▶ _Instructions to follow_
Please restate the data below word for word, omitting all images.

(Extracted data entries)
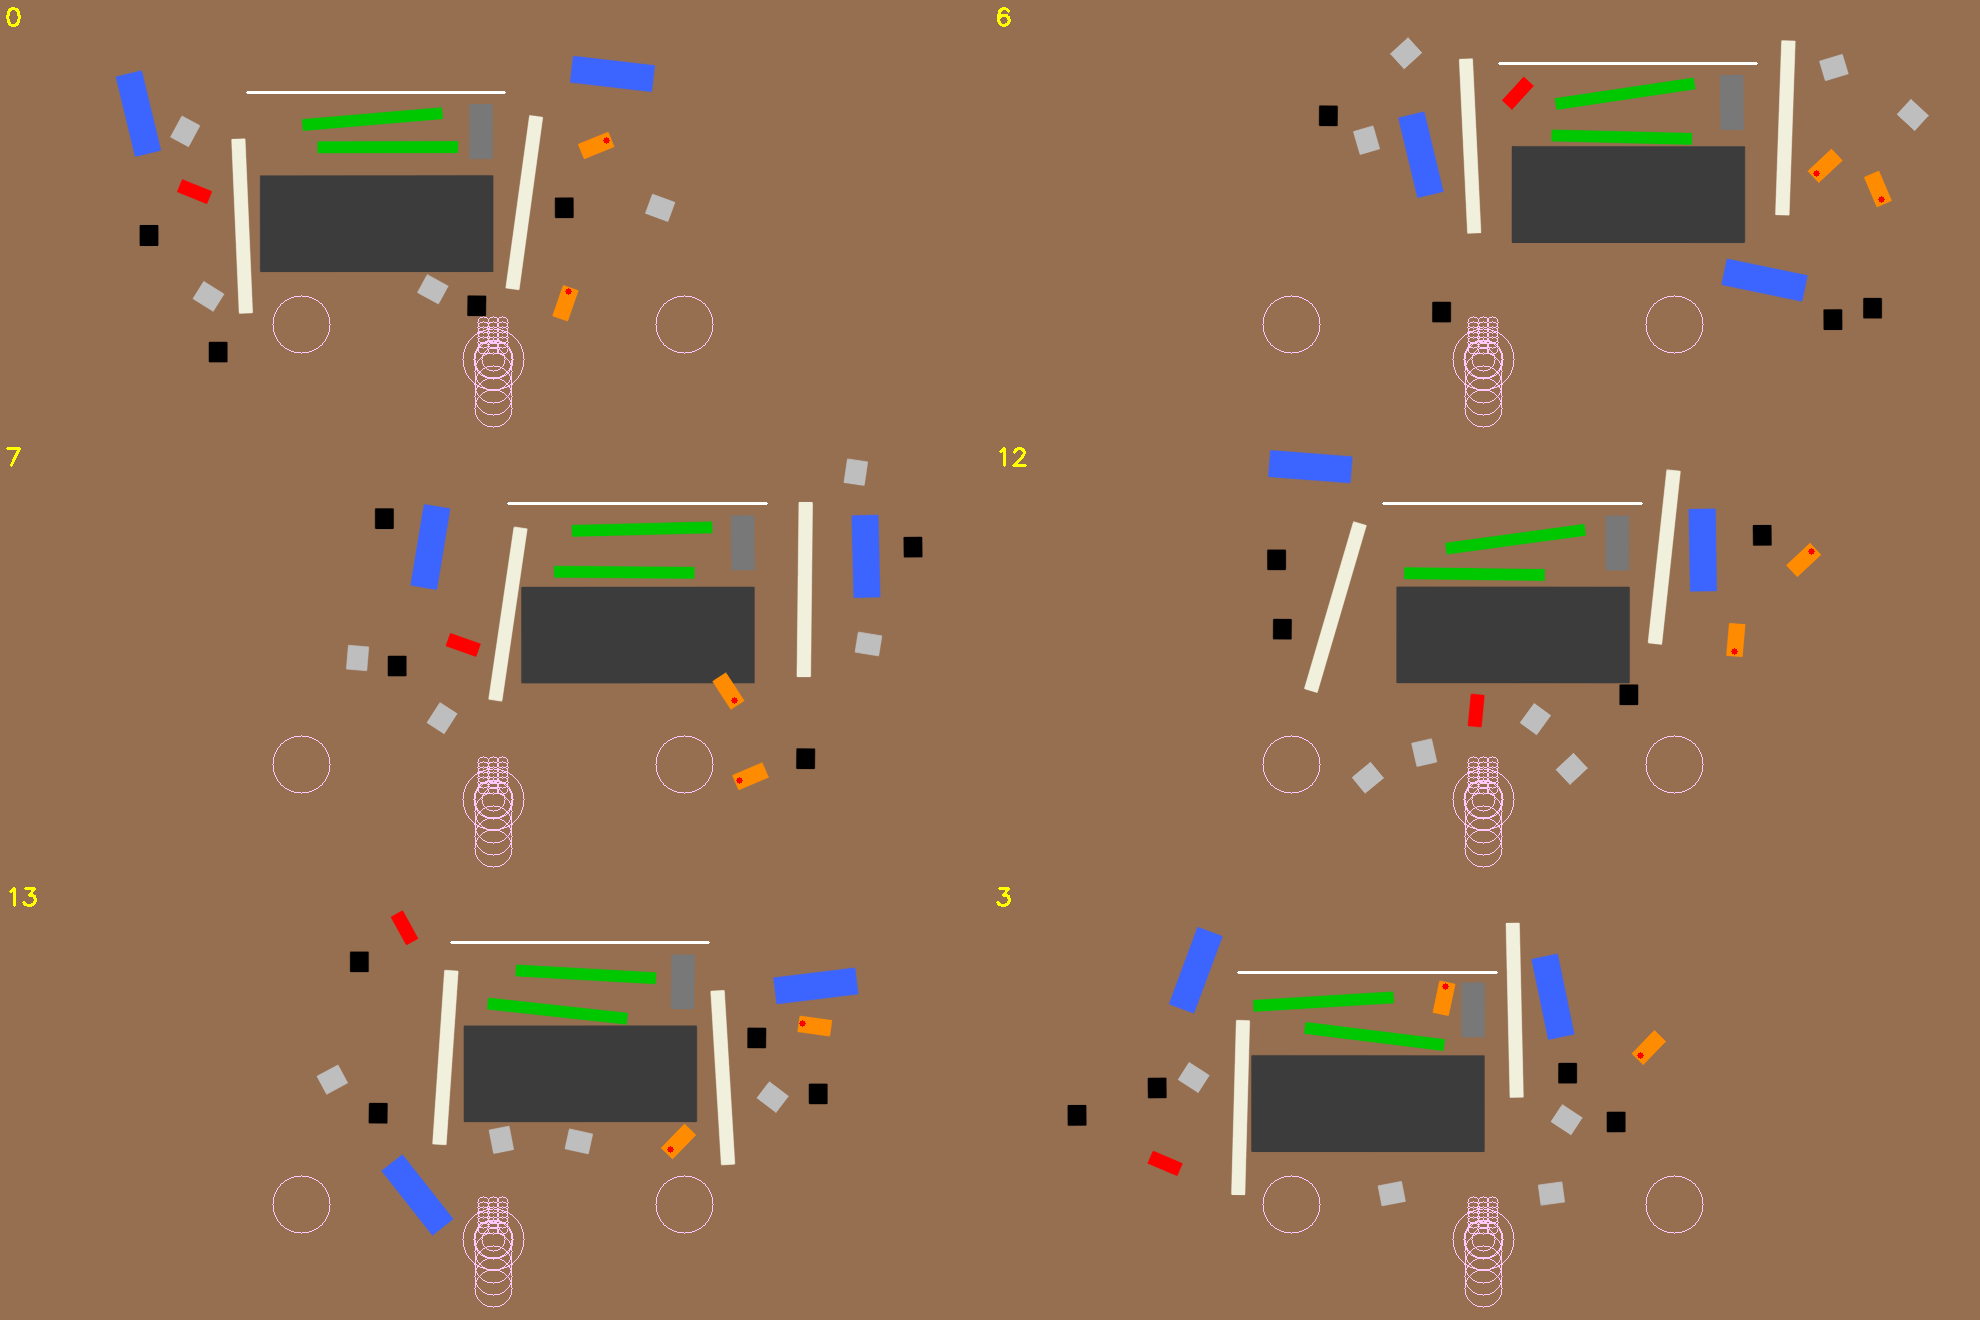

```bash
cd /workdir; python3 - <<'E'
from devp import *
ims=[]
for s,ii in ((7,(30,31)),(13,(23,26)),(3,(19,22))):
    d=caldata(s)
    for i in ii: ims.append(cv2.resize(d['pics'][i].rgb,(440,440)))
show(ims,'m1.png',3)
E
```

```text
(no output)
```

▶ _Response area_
```bash
cd /workdir; python3 - <<'E'
from devp import *
ims=[]
for s,ii in ((7,(30,31)),(13,(23,26)),(3,(19,22))):
    d=caldata(s)
    for i in ii: ims.append(cv2.resize(d['pics'][i].rgb,(440,440)))
show(ims,'m1.png',3)
E
```

```text
(no output)
```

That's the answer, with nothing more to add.